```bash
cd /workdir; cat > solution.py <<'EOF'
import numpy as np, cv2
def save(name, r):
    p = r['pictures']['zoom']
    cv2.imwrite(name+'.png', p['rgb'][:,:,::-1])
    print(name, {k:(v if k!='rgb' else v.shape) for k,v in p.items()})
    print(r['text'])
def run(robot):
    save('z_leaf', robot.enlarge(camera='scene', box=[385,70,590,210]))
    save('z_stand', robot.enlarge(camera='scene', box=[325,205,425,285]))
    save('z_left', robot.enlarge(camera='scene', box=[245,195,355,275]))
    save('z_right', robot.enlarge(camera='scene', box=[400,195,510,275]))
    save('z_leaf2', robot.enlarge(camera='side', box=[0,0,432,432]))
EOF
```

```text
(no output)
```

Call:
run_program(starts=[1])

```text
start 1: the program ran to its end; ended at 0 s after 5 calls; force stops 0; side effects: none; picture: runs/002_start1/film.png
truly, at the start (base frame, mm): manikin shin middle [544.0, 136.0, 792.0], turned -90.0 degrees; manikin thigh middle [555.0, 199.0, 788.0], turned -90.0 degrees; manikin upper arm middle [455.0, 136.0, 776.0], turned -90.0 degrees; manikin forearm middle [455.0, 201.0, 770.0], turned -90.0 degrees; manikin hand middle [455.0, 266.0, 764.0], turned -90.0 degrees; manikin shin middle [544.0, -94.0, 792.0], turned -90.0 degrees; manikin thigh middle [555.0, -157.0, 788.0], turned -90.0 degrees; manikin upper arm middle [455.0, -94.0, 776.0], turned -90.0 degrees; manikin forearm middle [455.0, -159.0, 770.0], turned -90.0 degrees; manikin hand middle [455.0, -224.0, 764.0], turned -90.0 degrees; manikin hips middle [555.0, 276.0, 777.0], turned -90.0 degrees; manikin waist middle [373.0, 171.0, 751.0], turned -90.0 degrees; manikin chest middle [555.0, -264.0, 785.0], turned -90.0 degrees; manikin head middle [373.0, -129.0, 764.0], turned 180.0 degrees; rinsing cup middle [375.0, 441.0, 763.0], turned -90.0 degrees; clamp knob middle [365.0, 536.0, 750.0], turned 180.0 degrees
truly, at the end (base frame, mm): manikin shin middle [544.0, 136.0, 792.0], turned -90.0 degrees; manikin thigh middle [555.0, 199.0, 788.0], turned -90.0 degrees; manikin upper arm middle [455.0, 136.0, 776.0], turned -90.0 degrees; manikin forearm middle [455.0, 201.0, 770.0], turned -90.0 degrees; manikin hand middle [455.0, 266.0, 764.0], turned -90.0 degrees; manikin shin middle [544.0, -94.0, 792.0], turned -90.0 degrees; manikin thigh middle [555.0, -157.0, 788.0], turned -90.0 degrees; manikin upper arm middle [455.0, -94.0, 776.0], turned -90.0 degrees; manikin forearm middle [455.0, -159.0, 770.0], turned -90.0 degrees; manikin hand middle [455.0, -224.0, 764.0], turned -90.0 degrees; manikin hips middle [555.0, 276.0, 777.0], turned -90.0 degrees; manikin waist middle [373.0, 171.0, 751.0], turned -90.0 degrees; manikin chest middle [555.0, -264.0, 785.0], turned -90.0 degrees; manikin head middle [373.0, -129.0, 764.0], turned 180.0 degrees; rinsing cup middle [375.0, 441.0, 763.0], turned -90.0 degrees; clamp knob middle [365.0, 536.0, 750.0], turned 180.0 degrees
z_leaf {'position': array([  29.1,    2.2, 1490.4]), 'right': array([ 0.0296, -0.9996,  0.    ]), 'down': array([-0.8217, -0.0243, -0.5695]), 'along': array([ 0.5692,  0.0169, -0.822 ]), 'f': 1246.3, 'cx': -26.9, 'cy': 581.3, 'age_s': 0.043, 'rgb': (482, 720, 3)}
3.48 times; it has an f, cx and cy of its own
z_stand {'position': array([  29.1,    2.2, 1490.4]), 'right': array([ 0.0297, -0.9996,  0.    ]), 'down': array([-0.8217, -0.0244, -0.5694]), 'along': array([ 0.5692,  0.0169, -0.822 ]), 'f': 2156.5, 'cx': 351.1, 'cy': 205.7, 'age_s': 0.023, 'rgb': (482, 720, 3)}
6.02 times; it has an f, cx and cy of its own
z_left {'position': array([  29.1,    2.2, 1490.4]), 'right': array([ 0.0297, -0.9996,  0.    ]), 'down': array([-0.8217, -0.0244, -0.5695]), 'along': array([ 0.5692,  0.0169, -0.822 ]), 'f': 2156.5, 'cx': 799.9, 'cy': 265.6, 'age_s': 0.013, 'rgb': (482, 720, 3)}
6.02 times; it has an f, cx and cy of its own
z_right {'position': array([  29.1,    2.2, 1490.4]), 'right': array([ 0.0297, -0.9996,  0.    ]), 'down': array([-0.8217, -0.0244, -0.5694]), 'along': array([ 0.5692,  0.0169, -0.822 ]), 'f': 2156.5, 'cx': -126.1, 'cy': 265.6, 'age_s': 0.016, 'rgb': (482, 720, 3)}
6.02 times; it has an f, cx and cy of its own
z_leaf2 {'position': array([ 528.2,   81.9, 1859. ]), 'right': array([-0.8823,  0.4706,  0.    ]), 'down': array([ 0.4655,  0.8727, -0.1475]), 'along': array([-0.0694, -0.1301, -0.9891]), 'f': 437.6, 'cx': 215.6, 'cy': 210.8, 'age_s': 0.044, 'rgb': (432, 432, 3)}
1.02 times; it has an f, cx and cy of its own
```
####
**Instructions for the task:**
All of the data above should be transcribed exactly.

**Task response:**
```bash
cd /workdir; cat > solution.py <<'EOF'
import numpy as np, cv2
def save(name, r):
    p = r['pictures']['zoom']
    cv2.imwrite(name+'.png', p['rgb'][:,:,::-1])
    print(name, {k:(v if k!='rgb' else v.shape) for k,v in p.items()})
    print(r['text'])
def run(robot):
    save('z_leaf', robot.enlarge(camera='scene', box=[385,70,590,210]))
    save('z_stand', robot.enlarge(camera='scene', box=[325,205,425,285]))
    save('z_left', robot.enlarge(camera='scene', box=[245,195,355,275]))
    save('z_right', robot.enlarge(camera='scene', box=[400,195,510,275]))
    save('z_leaf2', robot.enlarge(camera='side', box=[0,0,432,432]))
EOF
```

```text
(no output)
```

Call:
run_program(starts=[1])

```text
start 1: the program ran to its end; ended at 0 s after 5 calls; force stops 0; side effects: none; picture: runs/002_start1/film.png
truly, at the start (base frame, mm): manikin shin middle [544.0, 136.0, 792.0], turned -90.0 degrees; manikin thigh middle [555.0, 199.0, 788.0], turned -90.0 degrees; manikin upper arm middle [455.0, 136.0, 776.0], turned -90.0 degrees; manikin forearm middle [455.0, 201.0, 770.0], turned -90.0 degrees; manikin hand middle [455.0, 266.0, 764.0], turned -90.0 degrees; manikin shin middle [544.0, -94.0, 792.0], turned -90.0 degrees; manikin thigh middle [555.0, -157.0, 788.0], turned -90.0 degrees; manikin upper arm middle [455.0, -94.0, 776.0], turned -90.0 degrees; manikin forearm middle [455.0, -159.0, 770.0], turned -90.0 degrees; manikin hand middle [455.0, -224.0, 764.0], turned -90.0 degrees; manikin hips middle [555.0, 276.0, 777.0], turned -90.0 degrees; manikin waist middle [373.0, 171.0, 751.0], turned -90.0 degrees; manikin chest middle [555.0, -264.0, 785.0], turned -90.0 degrees; manikin head middle [373.0, -129.0, 764.0], turned 180.0 degrees; rinsing cup middle [375.0, 441.0, 763.0], turned -90.0 degrees; clamp knob middle [365.0, 536.0, 750.0], turned 180.0 degrees
truly, at the end (base frame, mm): manikin shin middle [544.0, 136.0, 792.0], turned -90.0 degrees; manikin thigh middle [555.0, 199.0, 788.0], turned -90.0 degrees; manikin upper arm middle [455.0, 136.0, 776.0], turned -90.0 degrees; manikin forearm middle [455.0, 201.0, 770.0], turned -90.0 degrees; manikin hand middle [455.0, 266.0, 764.0], turned -90.0 degrees; manikin shin middle [544.0, -94.0, 792.0], turned -90.0 degrees; manikin thigh middle [555.0, -157.0, 788.0], turned -90.0 degrees; manikin upper arm middle [455.0, -94.0, 776.0], turned -90.0 degrees; manikin forearm middle [455.0, -159.0, 770.0], turned -90.0 degrees; manikin hand middle [455.0, -224.0, 764.0], turned -90.0 degrees; manikin hips middle [555.0, 276.0, 777.0], turned -90.0 degrees; manikin waist middle [373.0, 171.0, 751.0], turned -90.0 degrees; manikin chest middle [555.0, -264.0, 785.0], turned -90.0 degrees; manikin head middle [373.0, -129.0, 764.0], turned 180.0 degrees; rinsing cup middle [375.0, 441.0, 763.0], turned -90.0 degrees; clamp knob middle [365.0, 536.0, 750.0], turned 180.0 degrees
z_leaf {'position': array([  29.1,    2.2, 1490.4]), 'right': array([ 0.0296, -0.9996,  0.    ]), 'down': array([-0.8217, -0.0243, -0.5695]), 'along': array([ 0.5692,  0.0169, -0.822 ]), 'f': 1246.3, 'cx': -26.9, 'cy': 581.3, 'age_s': 0.043, 'rgb': (482, 720, 3)}
3.48 times; it has an f, cx and cy of its own
z_stand {'position': array([  29.1,    2.2, 1490.4]), 'right': array([ 0.0297, -0.9996,  0.    ]), 'down': array([-0.8217, -0.0244, -0.5694]), 'along': array([ 0.5692,  0.0169, -0.822 ]), 'f': 2156.5, 'cx': 351.1, 'cy': 205.7, 'age_s': 0.023, 'rgb': (482, 720, 3)}
6.02 times; it has an f, cx and cy of its own
z_left {'position': array([  29.1,    2.2, 1490.4]), 'right': array([ 0.0297, -0.9996,  0.    ]), 'down': array([-0.8217, -0.0244, -0.5695]), 'along': array([ 0.5692,  0.0169, -0.822 ]), 'f': 2156.5, 'cx': 799.9, 'cy': 265.6, 'age_s': 0.013, 'rgb': (482, 720, 3)}
6.02 times; it has an f, cx and cy of its own
z_right {'position': array([  29.1,    2.2, 1490.4]), 'right': array([ 0.0297, -0.9996,  0.    ]), 'down': array([-0.8217, -0.0244, -0.5694]), 'along': array([ 0.5692,  0.0169, -0.822 ]), 'f': 2156.5, 'cx': -126.1, 'cy': 265.6, 'age_s': 0.016, 'rgb': (482, 720, 3)}
6.02 times; it has an f, cx and cy of its own
z_leaf2 {'position': array([ 528.2,   81.9, 1859. ]), 'right': array([-0.8823,  0.4706,  0.    ]), 'down': array([ 0.4655,  0.8727, -0.1475]), 'along': array([-0.0694, -0.1301, -0.9891]), 'f': 437.6, 'cx': 215.6, 'cy': 210.8, 'age_s': 0.044, 'rgb': (432, 432, 3)}
1.02 times; it has an f, cx and cy of its own
```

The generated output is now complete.